Menu

Mode Gelap
Siasat Desa Paenre Lompoe Merajut Prioritas di Tengah Badai Efisiensi APBDes 2027: Strategi Desa Batang Kejar Target Desa Zero Stunting Desa di Jawa Timur Kini Wajib Buka Informasi Jombang Jadi Kiblat Layanan Publik: Sukses Tembus Tiga Besar Nasional Tonggak Sejarah Baru: PPDI Boyolangu Perjuangkan Kesejahteraan Perangkat Desa

OPINI · 20 Jun 2025 17:05 WIB ·

Satu Desa Satu Pengusaha: Membangun Kemandirian Ekonomi Desa melalui Kopdes Merah Putih


					Satu Desa Satu Pengusaha: Membangun Kemandirian Ekonomi Desa melalui Kopdes Merah Putih Perbesar

Oleh : Patriot Rieldo Perdana (Direktur Eksekutif Nagari Institute)

Opini [DESA MERDEKA] – Tulisan ini adalah lanjutan dari tulisan -tulisan saya sebelumnya yang berjudul “Koperasi Desa Merah Putih: Dari Desa, untuk Kemandirian Indonesia” dan “Koperasi Desa Merah Putih, Inkubator Entrepreneur Lokal“.

Di tengah geliat pembangunan nasional yang semakin inklusif, desa menjadi garda terdepan dalam penguatan fondasi ekonomi bangsa. Salah satu pendekatan strategis yang kini mendapat perhatian serius adalah program Satu Desa Satu Pengusaha, sebuah gerakan transformasi ekonomi yang bertujuan menumbuhkan wirausahawan lokal berbasis potensi desa.

Namun, pertanyaannya bukan hanya apa yang akan kita bangun, melainkan siapa yang akan membangunnya?
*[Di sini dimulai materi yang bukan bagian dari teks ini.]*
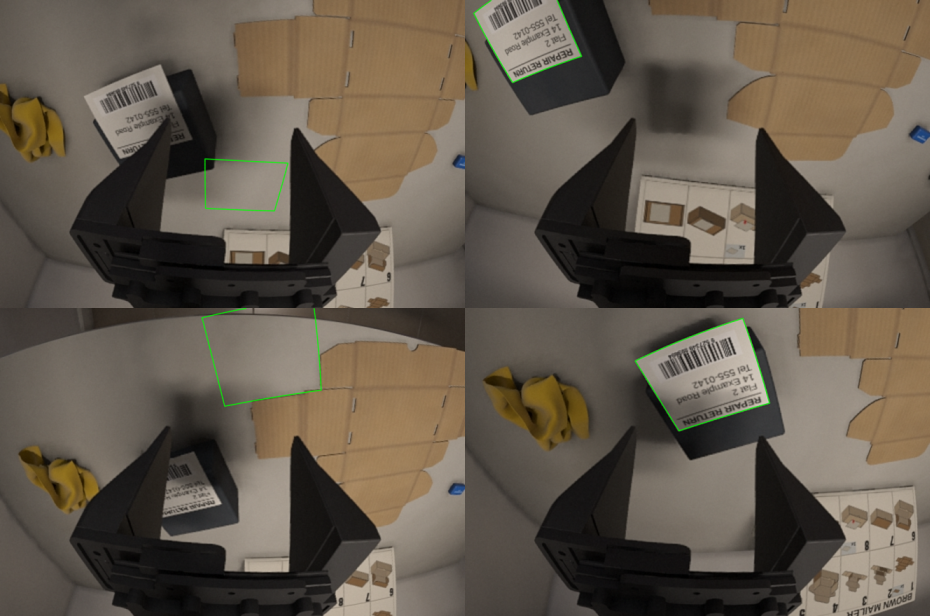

Di sinilah Koperasi Desa Merah Putih (Kopdes Merah Putih) hadir bukan hanya sebagai lembaga ekonomi, tapi sebagai lokomotif pemberdayaan dan pencetak pengusaha desa.

Kopdes Merah Putih: Dari Simpan Pinjam ke Inkubator Bisnis Desa

Kopdes Merah Putih bukan sekadar koperasi simpan pinjam biasa. Ia lahir dari semangat gotong royong, berdiri di atas prinsip kemandirian, dan bergerak sebagai simpul ekonomi rakyat. Dengan struktur yang fleksibel namun kuat, Kopdes mampu menjangkau lapisan masyarakat desa secara langsung—dari petani, nelayan, pedagang pasar hingga ibu rumah tangga.

Lebih dari itu, Kopdes Merah Putih kini dikembangkan menjadi inkubator bisnis desa, dengan tiga pilar utama:

1. Identifikasi dan Aktivasi Potensi Lokal

Kopdes menjadi pusat pemetaan potensi desa, baik sumber daya alam maupun sumber daya manusia. Melalui pendekatan partisipatif, Kopdes mendorong warga menemukan peluang usaha berbasis lokal, seperti olahan hasil tani, pariwisata berbasis komunitas, hingga jasa digital dan kreatif.

2. Pelatihan dan Pendampingan Berkelanjutan

Tak cukup hanya memberikan modal, Kopdes membangun kapasitas warga melalui pelatihan kewirausahaan, manajemen usaha, hingga literasi keuangan. Pendampingan ini dilakukan secara intensif oleh pengurus Kopdes dan mitra strategis, termasuk lembaga pelatihan, universitas, dan pelaku bisnis sukses dari rantau.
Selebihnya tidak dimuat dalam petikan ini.